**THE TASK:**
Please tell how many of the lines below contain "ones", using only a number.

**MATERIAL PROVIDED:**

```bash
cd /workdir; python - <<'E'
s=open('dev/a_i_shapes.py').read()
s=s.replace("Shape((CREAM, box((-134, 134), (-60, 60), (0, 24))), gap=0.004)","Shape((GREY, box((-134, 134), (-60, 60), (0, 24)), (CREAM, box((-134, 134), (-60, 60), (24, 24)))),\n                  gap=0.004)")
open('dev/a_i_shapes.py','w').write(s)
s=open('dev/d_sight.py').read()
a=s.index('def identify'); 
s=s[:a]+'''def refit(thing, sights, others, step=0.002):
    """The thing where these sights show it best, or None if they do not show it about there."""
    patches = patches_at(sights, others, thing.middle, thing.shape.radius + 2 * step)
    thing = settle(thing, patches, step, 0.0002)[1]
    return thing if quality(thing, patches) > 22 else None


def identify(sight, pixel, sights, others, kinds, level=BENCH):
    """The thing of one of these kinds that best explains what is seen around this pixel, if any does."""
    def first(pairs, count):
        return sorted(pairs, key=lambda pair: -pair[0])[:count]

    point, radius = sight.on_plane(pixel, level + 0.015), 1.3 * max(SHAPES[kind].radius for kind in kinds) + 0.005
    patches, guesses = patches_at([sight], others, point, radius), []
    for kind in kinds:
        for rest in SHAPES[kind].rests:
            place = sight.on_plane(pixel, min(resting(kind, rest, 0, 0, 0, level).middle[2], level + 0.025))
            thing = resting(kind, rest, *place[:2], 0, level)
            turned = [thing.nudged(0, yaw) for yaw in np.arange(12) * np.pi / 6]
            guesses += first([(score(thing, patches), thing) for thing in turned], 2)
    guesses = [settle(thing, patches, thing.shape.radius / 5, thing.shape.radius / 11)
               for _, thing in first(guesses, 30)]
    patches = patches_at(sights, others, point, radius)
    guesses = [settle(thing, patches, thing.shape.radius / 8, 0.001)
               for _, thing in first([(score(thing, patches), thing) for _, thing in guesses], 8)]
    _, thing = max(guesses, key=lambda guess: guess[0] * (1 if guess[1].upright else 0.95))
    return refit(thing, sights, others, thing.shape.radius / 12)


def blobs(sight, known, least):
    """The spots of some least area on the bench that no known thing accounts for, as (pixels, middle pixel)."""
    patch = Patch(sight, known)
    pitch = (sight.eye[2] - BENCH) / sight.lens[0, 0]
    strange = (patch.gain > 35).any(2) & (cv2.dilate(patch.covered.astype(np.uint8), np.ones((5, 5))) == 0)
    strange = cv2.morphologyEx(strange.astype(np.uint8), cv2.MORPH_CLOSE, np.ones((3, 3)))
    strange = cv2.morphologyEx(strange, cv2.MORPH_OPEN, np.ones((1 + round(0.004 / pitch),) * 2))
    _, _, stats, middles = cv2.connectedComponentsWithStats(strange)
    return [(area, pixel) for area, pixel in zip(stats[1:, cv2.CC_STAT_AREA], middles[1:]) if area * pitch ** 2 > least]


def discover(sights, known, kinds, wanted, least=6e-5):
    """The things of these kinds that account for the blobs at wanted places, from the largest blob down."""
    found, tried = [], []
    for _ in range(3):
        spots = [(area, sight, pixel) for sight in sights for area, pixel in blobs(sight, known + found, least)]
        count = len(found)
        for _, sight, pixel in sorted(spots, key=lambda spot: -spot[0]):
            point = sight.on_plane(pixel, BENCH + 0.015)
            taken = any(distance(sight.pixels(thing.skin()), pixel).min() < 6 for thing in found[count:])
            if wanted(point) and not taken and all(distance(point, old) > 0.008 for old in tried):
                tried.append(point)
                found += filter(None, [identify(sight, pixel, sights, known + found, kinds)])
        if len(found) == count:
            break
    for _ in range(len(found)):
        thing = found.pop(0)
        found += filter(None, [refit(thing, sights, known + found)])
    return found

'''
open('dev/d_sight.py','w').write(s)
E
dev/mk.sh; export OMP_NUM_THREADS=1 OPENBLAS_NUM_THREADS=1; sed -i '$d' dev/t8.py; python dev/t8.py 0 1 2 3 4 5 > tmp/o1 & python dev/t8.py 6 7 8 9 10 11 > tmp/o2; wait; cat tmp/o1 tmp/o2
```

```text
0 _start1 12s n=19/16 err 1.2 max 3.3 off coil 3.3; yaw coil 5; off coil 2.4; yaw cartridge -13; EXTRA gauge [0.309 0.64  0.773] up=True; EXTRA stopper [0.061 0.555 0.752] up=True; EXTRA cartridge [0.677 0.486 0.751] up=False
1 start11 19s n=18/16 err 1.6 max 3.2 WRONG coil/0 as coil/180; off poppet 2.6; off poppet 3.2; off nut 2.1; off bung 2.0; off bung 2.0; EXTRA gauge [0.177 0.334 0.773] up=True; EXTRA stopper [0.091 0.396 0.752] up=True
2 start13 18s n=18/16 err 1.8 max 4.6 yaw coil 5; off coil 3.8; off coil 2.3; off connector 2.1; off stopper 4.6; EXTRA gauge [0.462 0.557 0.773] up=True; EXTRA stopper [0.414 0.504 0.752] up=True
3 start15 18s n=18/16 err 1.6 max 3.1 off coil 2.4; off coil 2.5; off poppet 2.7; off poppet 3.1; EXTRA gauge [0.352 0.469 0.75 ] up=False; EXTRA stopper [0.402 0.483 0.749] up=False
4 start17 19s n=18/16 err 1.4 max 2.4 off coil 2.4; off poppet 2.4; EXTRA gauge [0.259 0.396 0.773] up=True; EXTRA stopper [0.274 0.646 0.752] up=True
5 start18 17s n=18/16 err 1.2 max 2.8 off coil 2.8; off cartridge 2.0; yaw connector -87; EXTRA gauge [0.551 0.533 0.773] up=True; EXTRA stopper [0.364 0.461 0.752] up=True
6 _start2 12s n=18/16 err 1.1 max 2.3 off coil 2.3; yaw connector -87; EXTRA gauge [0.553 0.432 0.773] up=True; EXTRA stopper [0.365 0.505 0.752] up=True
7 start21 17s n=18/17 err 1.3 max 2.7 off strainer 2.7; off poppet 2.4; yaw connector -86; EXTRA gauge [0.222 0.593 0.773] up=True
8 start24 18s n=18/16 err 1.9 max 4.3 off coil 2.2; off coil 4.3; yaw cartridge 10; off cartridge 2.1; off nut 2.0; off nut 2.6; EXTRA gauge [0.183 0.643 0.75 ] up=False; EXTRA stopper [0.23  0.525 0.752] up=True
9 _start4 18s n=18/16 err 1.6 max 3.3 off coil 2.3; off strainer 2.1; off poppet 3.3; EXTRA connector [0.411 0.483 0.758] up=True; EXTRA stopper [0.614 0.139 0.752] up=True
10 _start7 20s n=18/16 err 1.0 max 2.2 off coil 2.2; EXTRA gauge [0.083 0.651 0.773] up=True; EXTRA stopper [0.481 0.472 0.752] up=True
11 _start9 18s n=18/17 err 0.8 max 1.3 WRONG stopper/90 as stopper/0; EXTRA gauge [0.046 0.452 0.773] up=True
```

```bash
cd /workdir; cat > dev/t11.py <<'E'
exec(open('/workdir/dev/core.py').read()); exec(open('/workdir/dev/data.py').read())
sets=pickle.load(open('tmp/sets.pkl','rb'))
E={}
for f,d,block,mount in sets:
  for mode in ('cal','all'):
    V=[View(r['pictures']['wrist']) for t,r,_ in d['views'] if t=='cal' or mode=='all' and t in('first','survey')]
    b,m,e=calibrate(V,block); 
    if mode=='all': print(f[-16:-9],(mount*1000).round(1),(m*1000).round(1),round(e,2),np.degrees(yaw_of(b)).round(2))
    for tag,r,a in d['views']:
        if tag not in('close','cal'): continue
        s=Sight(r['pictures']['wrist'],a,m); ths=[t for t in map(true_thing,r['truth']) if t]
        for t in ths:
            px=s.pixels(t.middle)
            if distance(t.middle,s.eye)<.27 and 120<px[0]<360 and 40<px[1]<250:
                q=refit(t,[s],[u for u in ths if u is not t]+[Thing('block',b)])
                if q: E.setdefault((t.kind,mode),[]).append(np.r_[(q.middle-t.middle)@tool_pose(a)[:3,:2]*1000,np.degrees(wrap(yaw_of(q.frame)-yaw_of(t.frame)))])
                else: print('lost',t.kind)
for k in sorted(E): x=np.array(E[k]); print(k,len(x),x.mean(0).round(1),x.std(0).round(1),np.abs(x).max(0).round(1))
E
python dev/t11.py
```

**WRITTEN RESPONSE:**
3